Sylvie
Tolmont


Députée de la Sarthe
4e circonscription


06 avril 2021

Fin de vie libre et choisie : donner aux Français cette ultime liberté

Cosignataire de la proposition de loi donnant le droit à une fin de vie libre et choisie portée par mon collègue Olivier Falorni, je voterai évidemment pour ce texte examiné le 8 avril prochain.

Concrètement, cette proposition de loi prévoit, en son article 1er, que « toute personne capable majeure, en phase avancée ou terminale d’une affection grave et incurable, quelle qu’en soit la cause, lui infligeant une souffrance physique ou psychique qui ne peut être apaisée ou qu’elle juge insupportable, peut demander à disposer, dans les conditions prévues au présent titre, d’une assistance médicalisée permettant, par une aide active, une mort rapide et sans douleur. »

Les autres dispositions du texte apportent les garanties nécessaires quant au consentement des malades, affirment la liberté de conscience des médecins et encadrent la pratique de l’assistance médicalisée d’une part, et la place des familles d’autre part.

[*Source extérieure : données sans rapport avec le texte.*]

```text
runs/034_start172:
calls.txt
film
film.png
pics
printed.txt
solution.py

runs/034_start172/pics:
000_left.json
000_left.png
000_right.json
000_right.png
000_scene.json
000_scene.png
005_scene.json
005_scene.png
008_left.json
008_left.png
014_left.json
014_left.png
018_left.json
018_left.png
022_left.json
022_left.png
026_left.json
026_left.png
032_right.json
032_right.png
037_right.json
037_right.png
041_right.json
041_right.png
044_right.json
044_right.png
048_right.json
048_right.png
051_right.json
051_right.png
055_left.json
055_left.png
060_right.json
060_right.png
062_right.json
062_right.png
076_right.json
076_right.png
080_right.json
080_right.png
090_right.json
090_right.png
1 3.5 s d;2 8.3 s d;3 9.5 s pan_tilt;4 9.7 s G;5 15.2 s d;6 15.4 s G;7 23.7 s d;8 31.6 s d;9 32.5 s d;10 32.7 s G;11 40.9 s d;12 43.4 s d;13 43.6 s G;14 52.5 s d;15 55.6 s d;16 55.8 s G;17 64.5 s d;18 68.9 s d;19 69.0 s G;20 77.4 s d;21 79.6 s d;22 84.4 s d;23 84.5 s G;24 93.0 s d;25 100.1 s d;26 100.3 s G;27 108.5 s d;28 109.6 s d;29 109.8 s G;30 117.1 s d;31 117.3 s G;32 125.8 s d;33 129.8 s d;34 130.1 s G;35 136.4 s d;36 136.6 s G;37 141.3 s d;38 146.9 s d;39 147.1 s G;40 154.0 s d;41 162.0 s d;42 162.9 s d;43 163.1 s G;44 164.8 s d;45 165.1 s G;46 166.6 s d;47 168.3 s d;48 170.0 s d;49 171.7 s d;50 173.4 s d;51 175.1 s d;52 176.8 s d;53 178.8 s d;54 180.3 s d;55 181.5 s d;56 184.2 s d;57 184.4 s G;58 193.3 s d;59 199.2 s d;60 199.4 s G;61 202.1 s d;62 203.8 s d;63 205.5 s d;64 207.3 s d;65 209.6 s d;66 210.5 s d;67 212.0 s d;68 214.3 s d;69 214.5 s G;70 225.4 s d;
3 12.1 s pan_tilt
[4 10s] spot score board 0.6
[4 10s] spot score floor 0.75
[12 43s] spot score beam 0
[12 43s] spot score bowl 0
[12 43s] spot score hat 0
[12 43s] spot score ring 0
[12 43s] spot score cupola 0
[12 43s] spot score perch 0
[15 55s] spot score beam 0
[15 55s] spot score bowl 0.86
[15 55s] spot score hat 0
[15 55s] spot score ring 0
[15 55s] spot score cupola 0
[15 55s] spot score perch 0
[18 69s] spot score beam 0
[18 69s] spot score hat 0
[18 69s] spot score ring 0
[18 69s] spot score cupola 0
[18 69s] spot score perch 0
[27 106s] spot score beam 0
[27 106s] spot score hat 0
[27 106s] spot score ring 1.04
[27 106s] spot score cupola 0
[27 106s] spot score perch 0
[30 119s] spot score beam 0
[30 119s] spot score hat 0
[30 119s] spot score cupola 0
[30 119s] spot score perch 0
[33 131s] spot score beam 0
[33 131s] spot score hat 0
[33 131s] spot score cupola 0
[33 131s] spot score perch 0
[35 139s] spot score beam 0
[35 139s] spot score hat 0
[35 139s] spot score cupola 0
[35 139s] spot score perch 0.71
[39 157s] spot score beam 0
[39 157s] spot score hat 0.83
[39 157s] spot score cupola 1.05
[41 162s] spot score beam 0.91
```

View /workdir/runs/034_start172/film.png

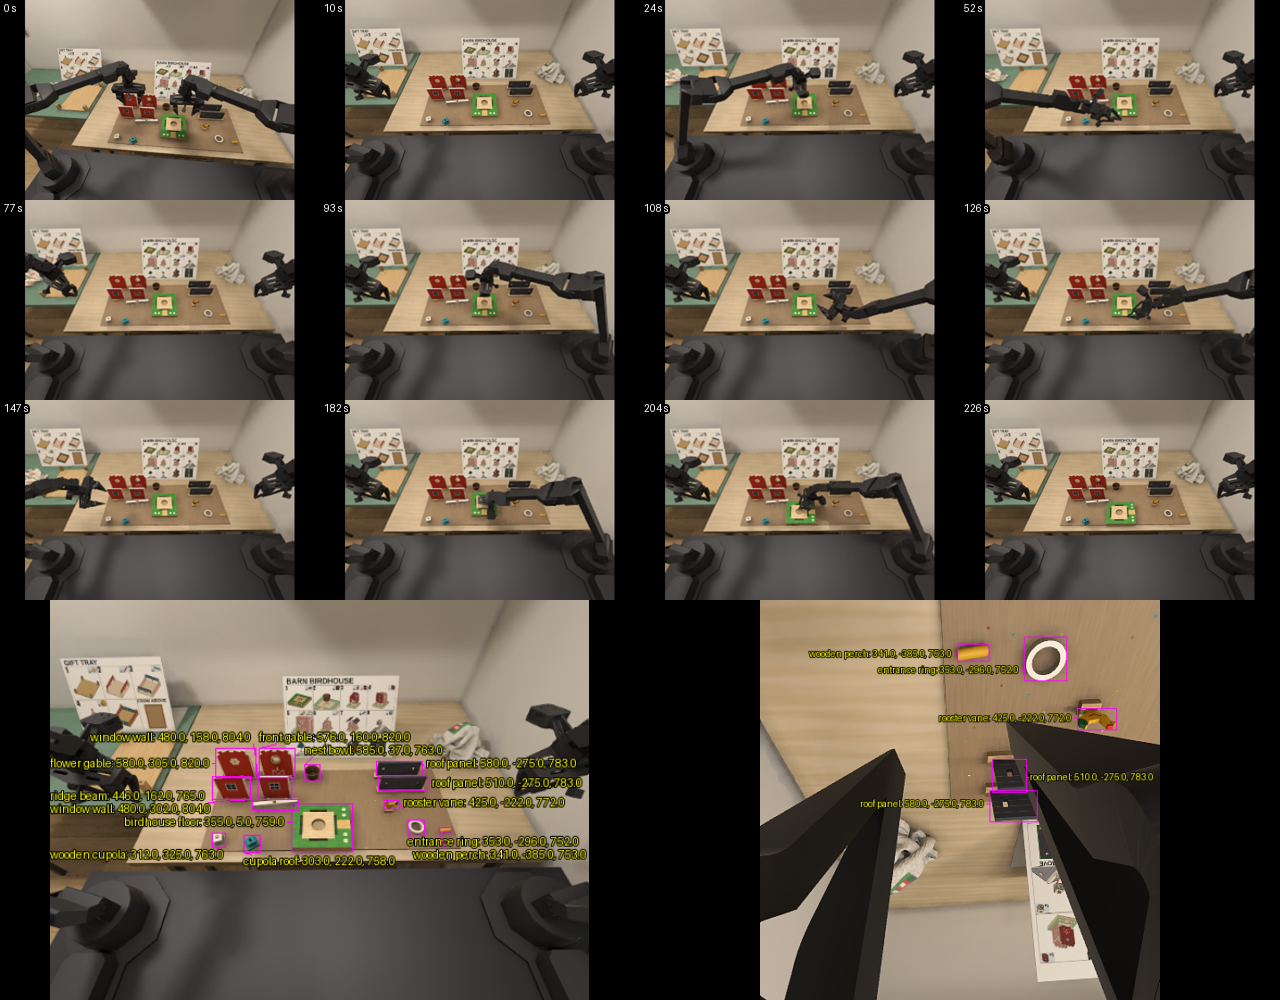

Cette proposition de loi s’inscrit dans la continuité du combat déjà ancien pour le droit à mourir dans la dignité, et ne s’oppose pas aux dispositions de la loi Clayes-Léonetti que j’avais soutenue en 2016, tant il n’y a pas à opposer soins palliatifs et aide active à mourir.

Les principes et valeurs qui militaient pour l’adoption des dispositions antérieures, au titre desquels l’autonomie de la volonté, la libre disposition de son corps ou encore la dignité de la personne humaine, demeurent.

Cette dignité, reconnue pendant toute la vie d’une personne, devrait-elle subitement être déniée lors de sa fin et alors qu’elle est le plus vulnérable ?

Je réponds pour ma part qu’un malade en fin de vie doit avoir le choix et que de ce fait, il est indispensable que notre droit consacre et garantisse cette « ultime liberté ».

Nous le savons, chaque année, de très nombreuses personnes atteintes d’une maladie incurable, endurant un véritable calvaire, sont conduites à devoir s’exiler pour pouvoir mourir à l’étranger, loin de leurs proches.

Bien sûr, l’existence d’exemples étrangers n’est pas un argument justifiant, à lui seul, de modifier notre législation. Pour autant, il nous éclaire sur la réalité et l’ampleur du phénomène qu’il nous appartient, en tant que législateur, et de Nation, de régir.

Il nous permet également d’établir que, contrairement à ce qui est souvent soulevé par les opposants à une telle reconnaissance d’un droit à l’euthanasie active, les expériences étrangères ne nous ont pas permis d’observer les dérives alléguées.

Nous ne voulons pas, pour nos familles, nos proches, ou nous-même, endurer des souffrances insupportables alors qu’une solution plus paisible est possible et faisant l’objet d’un consentement libre, éclairé, expressément exprimé ainsi qu’un ensemble de garanties l’encadrant.

Au même titre que tout droit-créance, c’est-à-dire la prétention légitime à obtenir de l’État qu’il agisse positivement pour assurer l’exercice d’une liberté, le droit à l’euthanasie active n’enlèverait rien à ceux qui ne souhaiteraient pas s’en prévaloir ou qui refuseraient de la pratiquer, par conviction, mais offre cette possibilité à ceux, et uniquement à ceux, qui l’estiment, en leur âme et conscience, nécessaire.

Si la liberté de conscience est reconnue en France, et je respecte toutes les convictions sur ce sujet, cette liberté ne me semble pas mobilisable contre une demande légitime, largement partagée dans notre pays et respectueuse de nos valeurs de liberté, d’égalité et de fraternité.

Enfin, je regrette l’opération funeste d’obstruction menée par une poignée de députés, laquelle risque d’empêcher de mener la discussion à son terme compte-tenu du temps de discussion imparti.

Avec 271 collègues, je cosigne d’ailleurs une tribune pour dénoncer ce travail de sape de l’initiative parlementaire et appeler à ce que ni le débat, ni le vote ne soient empêchés.